The Niagara Falls Review

Incidents of mass shootings in U.S. drop amid pandemic

April sees 24% decline in numbers despite spike in gun sales, data show

- CHRIS DOLMETSCH

Forcing people in the U.S. to shelter at home during the coronaviru­s outbreak may have resulted in less death from COVID-19 infections, but also fewer victims of mass shootings.

The number of mass shootings in the U.S. plunged 24 per cent in April from a year earlier as churches, malls, restaurant­s, schools and parks were shuttered and most businesses closed, according to a Bloomberg News analysis of data from an organizati­on that tracks informatio­n about firearm-related violence. The decline occurred despite a spike in gun sales that month.

The number of mass shooting incidents, killings and firearm injuries all dropped as states and cities took aggressive measures to contain the virus. There were 25 mass shootings in April this year, with 22 dead and 89 wounded. In the same month last year, there were 33 shootings, 25 deaths and 130 injuries. The number of deaths in April was the lowest for the month since 2015, according to Gun Violence Archive, which began keeping track of such incidents in 2013.

The organizati­on defines mass shootings as incidents where four or more people are shot during a single event, not including the shooter.

“It took a pandemic and it took people being completely disrupted and forced to sit home all day and not go outside — and be terrified of going outside — to see a drop in mass shootings,” said Kyleanne Hunter, vice-president of programs for the Brady Campaign to Prevent Gun Violence and a former U.S. marine who served as a helicopter pilot in Afghanista­n and Iraq. “I think all of us can agree that this is no way we want to continue to live our lives.”

The decline in April was a sharp reversal from March when the shutdowns were just starting to take effect countrywid­e. The number of shootings, deaths and injuries all increased that month, when compared to a year earlier with the number of people killed more than doubling and the number of injuries rising more than 26 per cent.
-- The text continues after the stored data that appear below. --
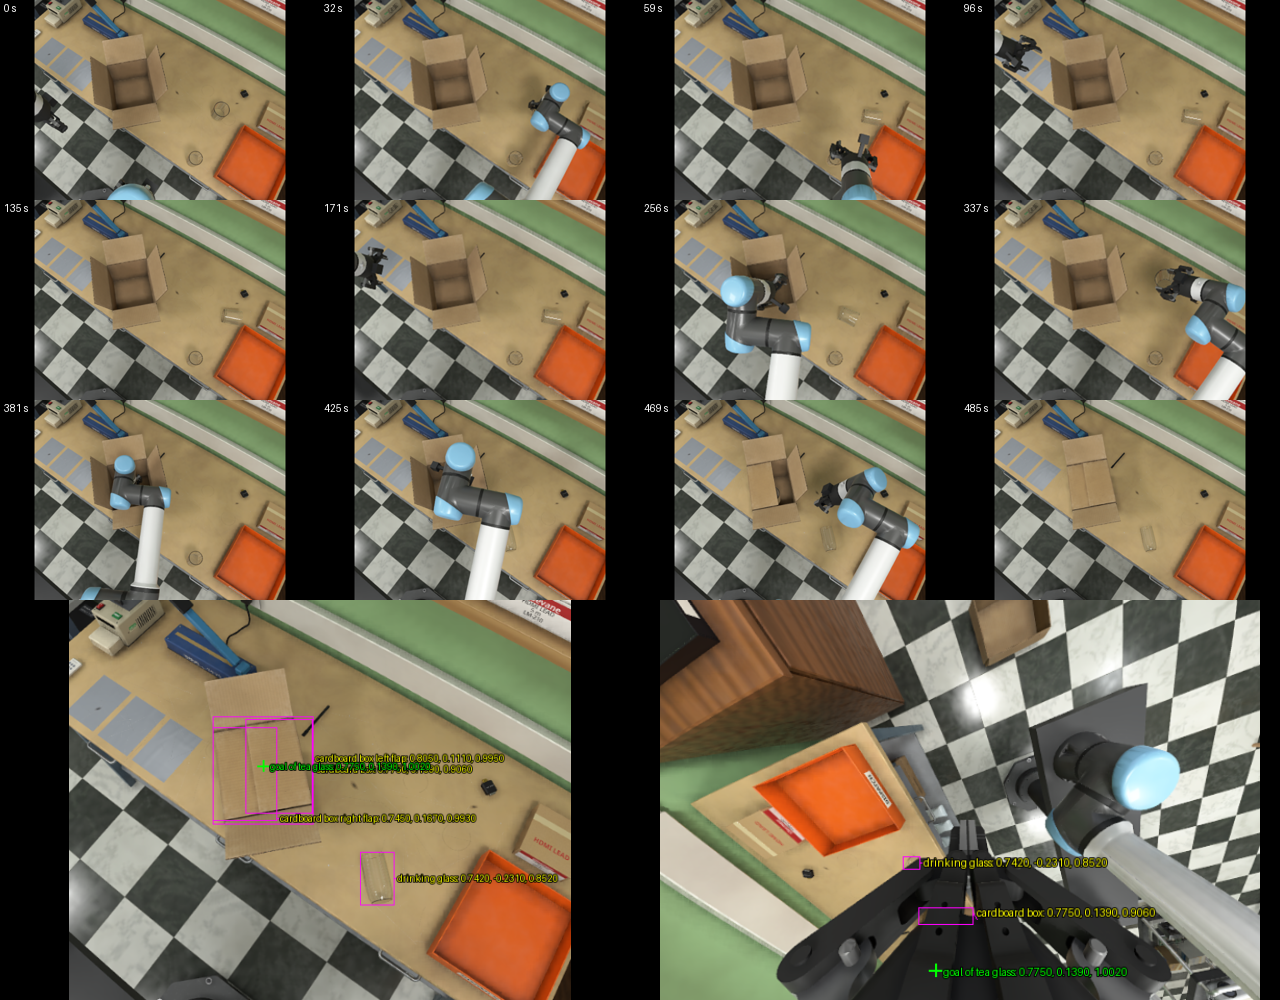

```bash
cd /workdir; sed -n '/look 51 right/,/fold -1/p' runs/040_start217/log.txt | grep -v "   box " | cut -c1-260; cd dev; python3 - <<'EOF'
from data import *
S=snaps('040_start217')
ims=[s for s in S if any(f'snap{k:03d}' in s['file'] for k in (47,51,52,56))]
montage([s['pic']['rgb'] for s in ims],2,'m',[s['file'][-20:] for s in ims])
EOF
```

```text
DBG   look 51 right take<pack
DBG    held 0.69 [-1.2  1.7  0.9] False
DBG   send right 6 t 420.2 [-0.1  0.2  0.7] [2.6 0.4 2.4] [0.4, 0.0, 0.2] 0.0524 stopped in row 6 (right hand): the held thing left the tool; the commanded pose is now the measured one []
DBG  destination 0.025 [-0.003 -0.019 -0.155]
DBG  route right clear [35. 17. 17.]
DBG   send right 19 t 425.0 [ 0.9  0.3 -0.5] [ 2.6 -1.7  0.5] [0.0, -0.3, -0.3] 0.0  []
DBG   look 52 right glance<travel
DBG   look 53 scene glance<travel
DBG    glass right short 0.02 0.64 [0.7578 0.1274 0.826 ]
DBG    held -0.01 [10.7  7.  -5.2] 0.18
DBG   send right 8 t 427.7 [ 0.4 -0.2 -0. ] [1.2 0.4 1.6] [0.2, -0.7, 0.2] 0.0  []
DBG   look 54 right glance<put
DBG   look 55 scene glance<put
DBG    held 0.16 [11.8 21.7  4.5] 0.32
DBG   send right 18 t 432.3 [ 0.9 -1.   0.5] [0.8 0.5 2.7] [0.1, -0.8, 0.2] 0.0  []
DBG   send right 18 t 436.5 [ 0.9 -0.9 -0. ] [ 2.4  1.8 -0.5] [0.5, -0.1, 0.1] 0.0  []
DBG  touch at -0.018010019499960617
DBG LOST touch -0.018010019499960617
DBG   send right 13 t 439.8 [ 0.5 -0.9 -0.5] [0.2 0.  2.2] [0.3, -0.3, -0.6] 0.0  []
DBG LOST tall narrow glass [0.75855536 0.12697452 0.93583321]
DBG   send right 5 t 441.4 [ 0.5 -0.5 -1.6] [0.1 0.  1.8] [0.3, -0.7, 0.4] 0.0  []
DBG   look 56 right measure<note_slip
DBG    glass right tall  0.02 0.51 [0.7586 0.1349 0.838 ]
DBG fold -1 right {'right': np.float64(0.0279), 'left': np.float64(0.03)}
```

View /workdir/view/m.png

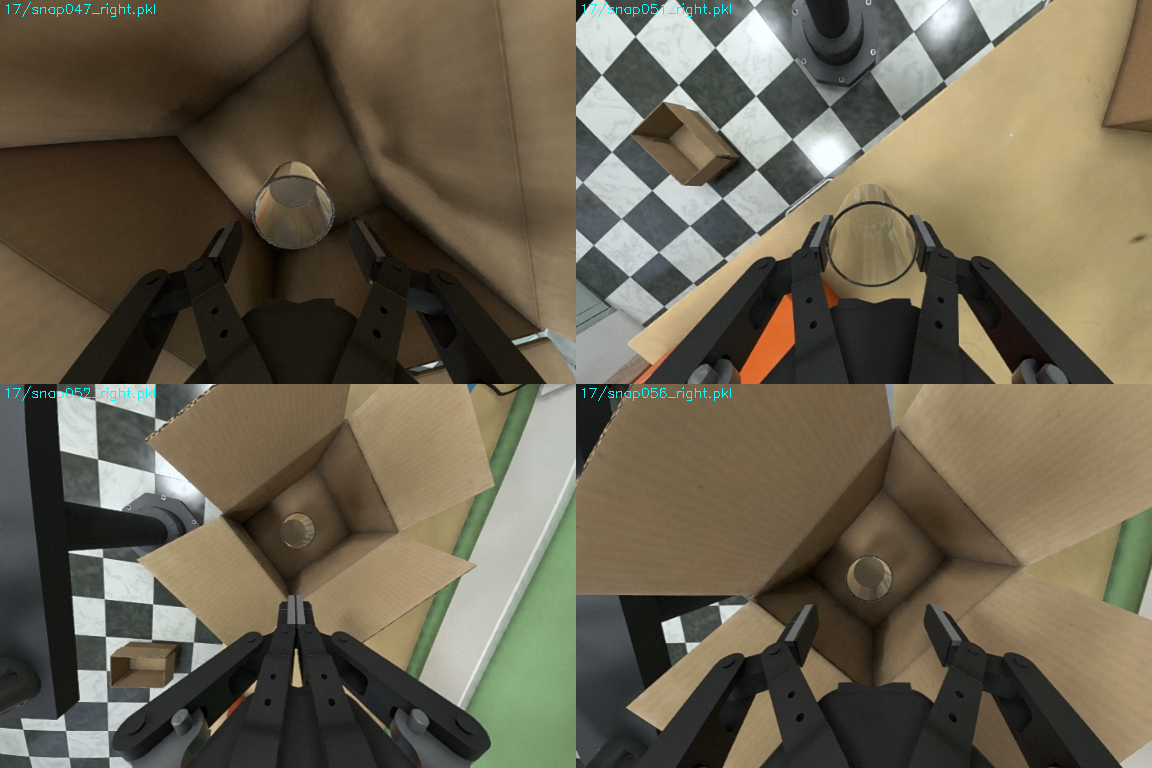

The pandemic has also spurred the sales of guns. Gun sales are estimated to have risen more than 71 per cent in April from the same period a year earlier, after surging more than 85 per cent in March, according to an analysis at the Federal Bureau of Investigat­ion’s National Instant Criminal Background Check System done by Small Arms Analytics. Gun sales aren’t tracked in the U.S., but the FBI system is largely considered a proxy for sales by the firearms industry.

Through April, there were 96 mass shootings this year, with 106 people killed. The number of shootings and deaths is down only slightly from the same period in 2019, when 118 people were killed in 100 events, but injuries this year were the highest since 2017.

The deadliest shooting in the first four months of last year occurred in February in Aurora, Ill., when an employee of the Henry Pratt Co. took out a gun and started shooting during a terminatio­n meeting, killing six and wounding six others.